知人の会社がこの秋、株式公開するという。
それを聞いて、「おめでとうございます」と素直に思うが、昔感じていた「株式公開?スゴイですねえ」という感慨は、今やない。
公開は立派ではあるが、凄くはない。

希少価値という面では、レストランが三つ星を取得するほうが難しいかもしれない。

自社株式を公開して資金調達を多様化するという公開本来の目的よりも、会社のシンボリックな目標として「上場」を捉えている企業が相当多いように思う。
そういう会社は、本当に上場するの?という段階になって躊躇することも少なくない。

資金調達目的ではなく、シンボリックな意味で株式公開を目指すくらいなら、別の方法を考えよう。

もっと誰にも分かりやすく、ローコストで入手できる第三者機関のお墨付きを得るのだ。
そのひとつに、「企業格付け」というものがある。

「AAA」(トリプルA)とか、「A」(シングルA)などの記号で大企業や国家の相対的信用力を格付けする、あれを利用する。
かつて、金融不安が日本中を襲ったとき、格付け会社が発表する格付け情報が市場を大きく動かしていたものだ。

当時の格付けは、大企業向け専門だったが、RDB(日本リスク・データ・バンク)と世界的な格付け会社S&P(スタンダード・アンド・プアーズ)がタッグを組んで、2005年12月から中堅・中小企業専門の格付けサービスを開始しているのだ。

その名も「日本SME格付け」

SMEとは、Small and Medium sized Enterprise の頭文字。

優れた中小企業の存在が大企業を支えるだけでなく、国家基盤にまでなっているという理由で、このサービスはまず日本でスタートしたのだ。
これによって、条件さえ満たせばあなたの会社も格付けがもらえる。

以下、きんざい社(社団法人金融財政事情研究会)から発行されている著書『中小企業 格付け取得の時代』(大久保豊/稲葉大明 編著)を参考に解説してみたい。

気になる格付けしてくれる対象企業と格付けに要する費用を見てみよう。

「直近決算の年商が10億円から100億円」の会社が対象となり、格付けに要する費用は年間50万円で、詳細な格付け結果レポートも返ってくる。

日本SMEの格付け定義はこうなっている。

aaa・・日本の中小企業の比較において、債務を履行する能力はきわめて高い。
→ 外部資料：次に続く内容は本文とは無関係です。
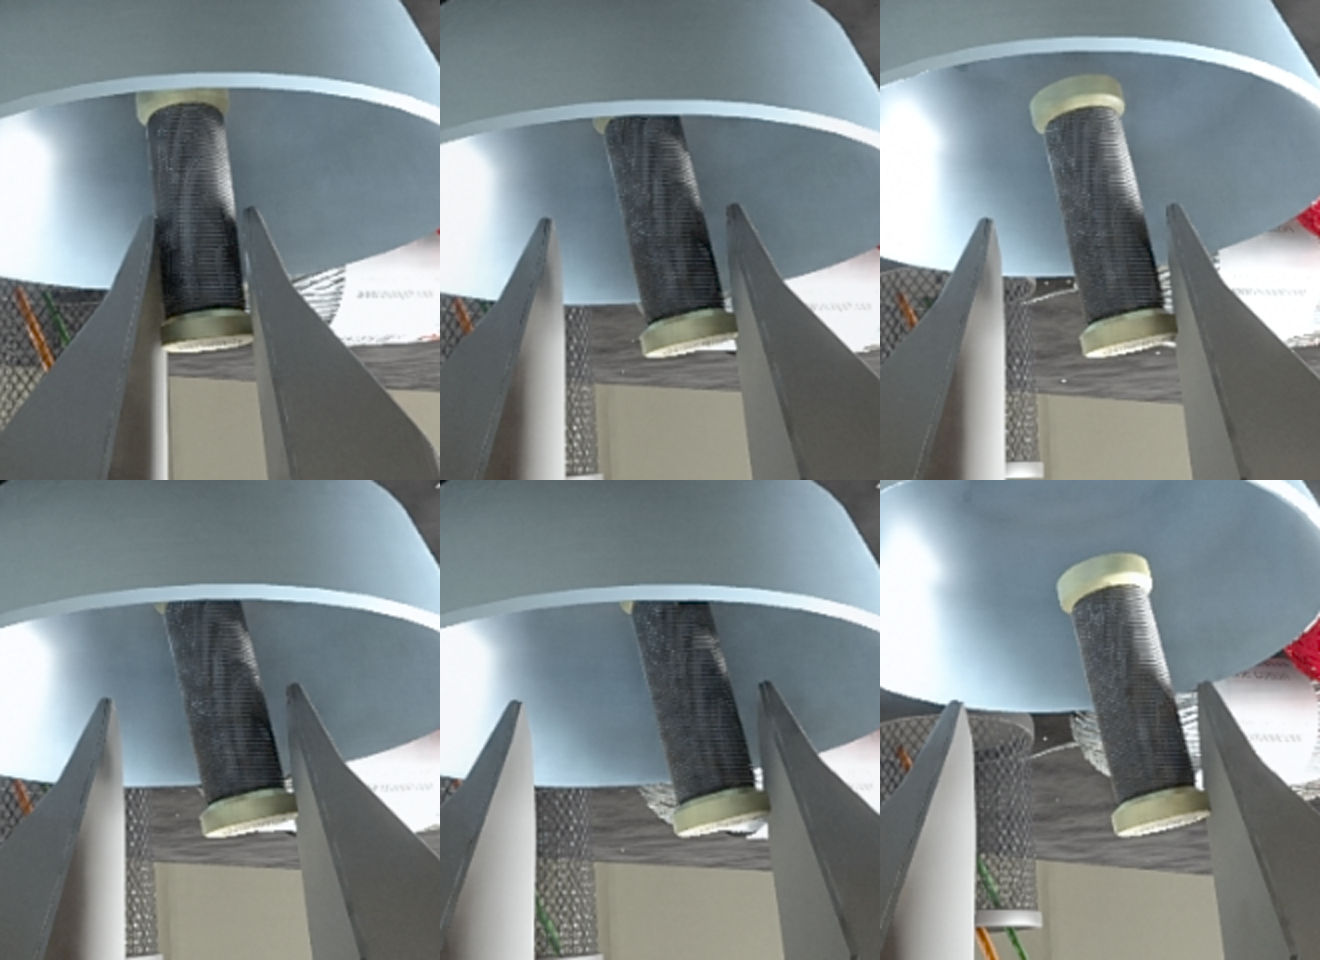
スタンダード&プアーズが付与する日本SME格付けのなかで最上位の格付け。

aa・・日本の中小企業間の比較において、債務を履行する能力は非常に高く、最上位の格付け(aaa)との差は小さい。

a・・・日本の中小企業間の比較において、債務を履行する能力は高いが、上位2つの格付けに比べ、事業環境や経済状況の悪化から影響を受けやすい。

bbb・・日本の中小企業間の比較において、債務を履行する能力は適切であるが、事業環境や経済状況の悪化によって債務履行能力が低下する可能性がより高い

bb・・ 日本の中小企業間の比較において、債務を履行する能力がやや 脆弱である。事業環境、財務状況、または経済状況の悪化に対して大きな不確実性、脆弱性を有しており、状況によっては、債務を期日どおりに履行する能力が不十分となる可能性がある。

b・・・日本の中小企業間の比較において、債務を履行する能力が脆弱である。事業環境、財務状況、または経済状況が悪化した場合には、債務を履行する能力や意思が損なわれやすい。

ccc・・日本の中小企業間の比較において、現時点で脆弱であり、その 債務の履行は、良好な事業環境、財務状況、および経済状況に 依存している。事業環境、財務状況、または経済状況が悪化した場合には、債務を履行できない可能性が高い。

すでに格付けを取得し、専用ロゴをPRしている会社も出始めているようだ。

詳しくはスタンダード&プアーズのこちらの日本語サイトにて。

http://www.standardandpoors.co.jp/site/aboutus.do?method=homePage&r=6&l=JP&Wt.ac=DYKSME

本ならば、こちら。

著書『中小企業「格付け」取得の時代』

蛇足ながら、株式公開と格付け取得は目的が全然違うものなので、単純に比較できるものではないことも申し添えておく。